Механизм войны вышел из «оркестровой» ямы дабы нести симфонию войны дальше. Семеро воинов, облачённых в самые совершенные доспехи, прорывались к столице племени, сметая всякого, кто встанет у них на пути. У Командора давно закончился боеприпас к АК-1 и он его перекинул, вооружившись клинком и пистолетом.

Утопая в кровавом наступлении, кромсая дикарей и выжигая их лучами пистолета, Эстебан рвался с особым неистовством. Его клинок за пять минут продвижения рассёк не один десяток горловин. Весь лес стал буквально гореть, и воздух заполнил едкий дым, но потерявшего рассудок Командора этого не останавливало, ибо он бился до последней капли крови.
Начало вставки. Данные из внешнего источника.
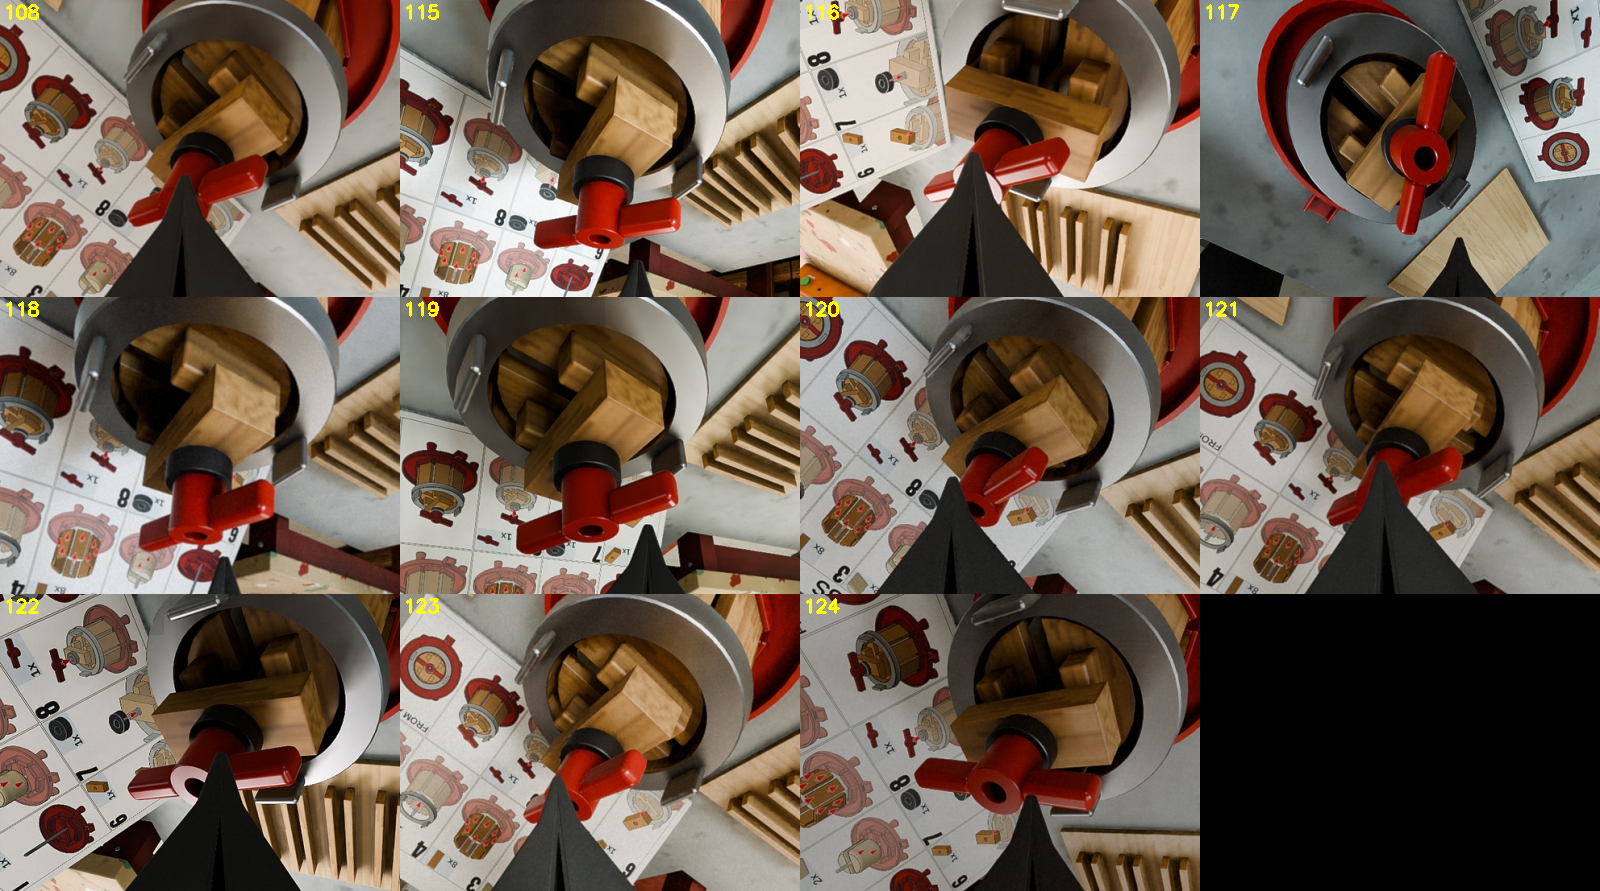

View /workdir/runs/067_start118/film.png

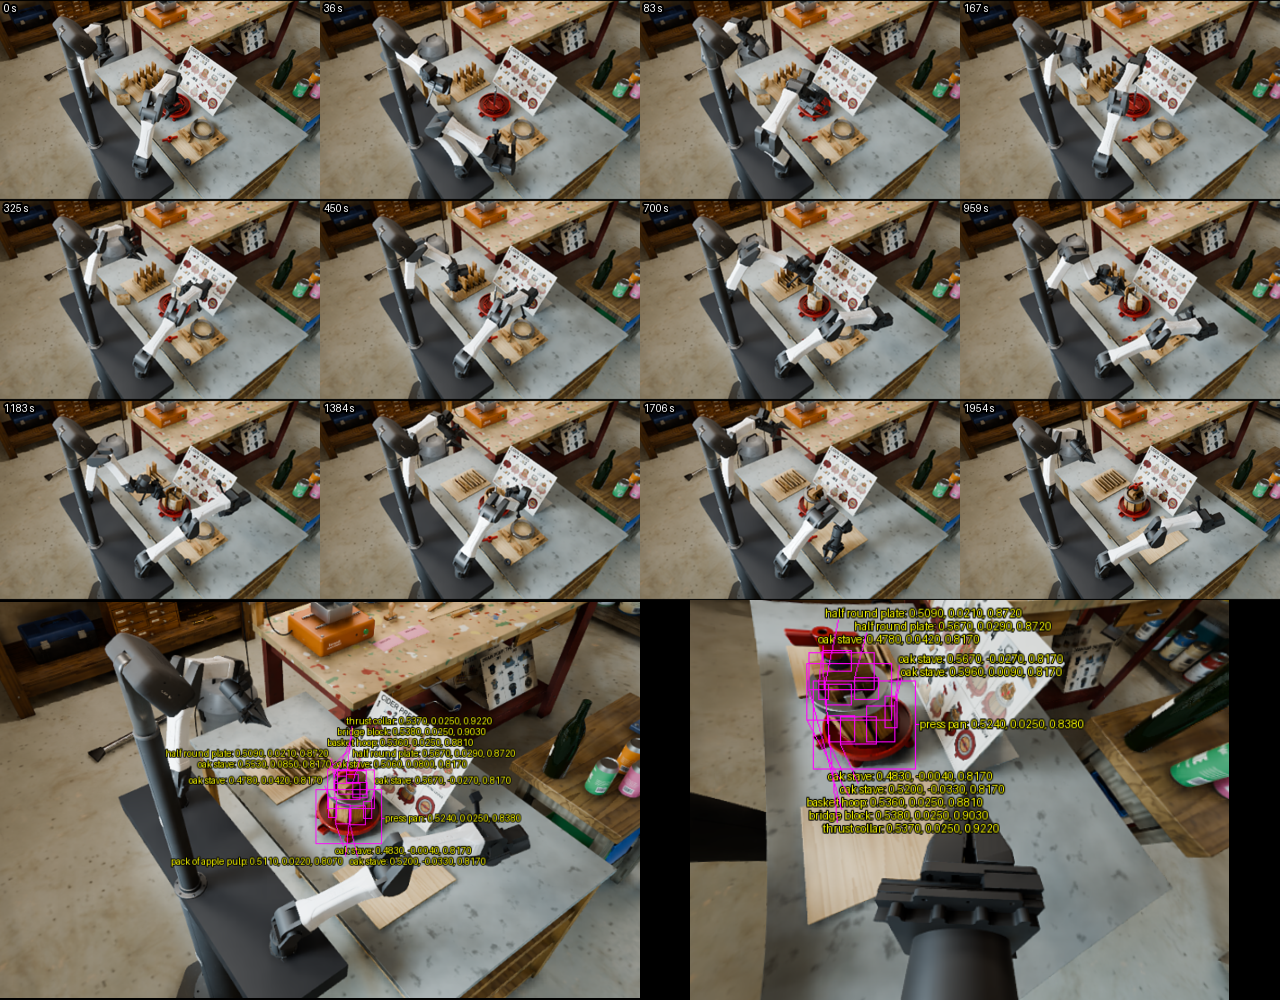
Врагов, особенно у столичного селения, стало в сотни раз больше, и по броне стрекочут пули, выпущенные из простейших автоматов. Но Эстебан, отдавшийся во власть битвы, потерял связь с реальностью, став кошмаром для дикарей. Мрачная решимость, неистовая жестокость и кровожадность, в окружении гвардейцев, сделали его настоящим ангелом смерти, выкашивающим десятки врагов.

Клинок обломился, батарея закончилась. Тогда Командор отбросил предавшее его оружие. Кулаком он сокрушил череп противника, размозжил лоб стальными элементами перчатки, нёсшего массивный самодельный двуручный меч, и подобрал его. Грубый, несуразный, в руках, усиленных технологией костюма, тяжёлый меч превратился в смертоносное оружие. Его клинок не резал, а буквально разрубал кости, заставляя вопить дикарей от боли.

Вокруг бушевало пламя, и летели искры, кипела битва, а варвары, терзаемые гневом за смерть вождя, желали разорвать всех, кого видят, но не могли приблизиться, чтобы затопить волной тел группу. Но они могли добраться до того, кто шёл впереди, однако там их ждала только смерть. На острие атаки, впереди копья, размахивая клинком бой вёл Эстебан. Его броня помята, визоры залиты липкой кровью, системы отказывают, а меч с каждым взмахом становится тяжелее, но он не остановится даже на секунду. С каждым ударом окровавленный и измаранный во внутренностях двуручный меч пожинал ещё одну жизнь, а потом и ещё.

Залпы десятков орудий, вой, крики агонии, вопли и треск полыхающего леса: всё это слилось в единую музыку сегодняшней войны, а её дирижёр – Командор, отпросивший оковы сдержанности, превратившись в безумного берсеркера.

Битва затягивалась. Укрытый пеленой крови, неся воздаяние сотням врагов Эстебан потерялся в шторме битвы, раздавая только смерть. Шестеро гвардейцев стреляли из всего, что только есть, чтобы держать сотни нелюдей на расстоянии.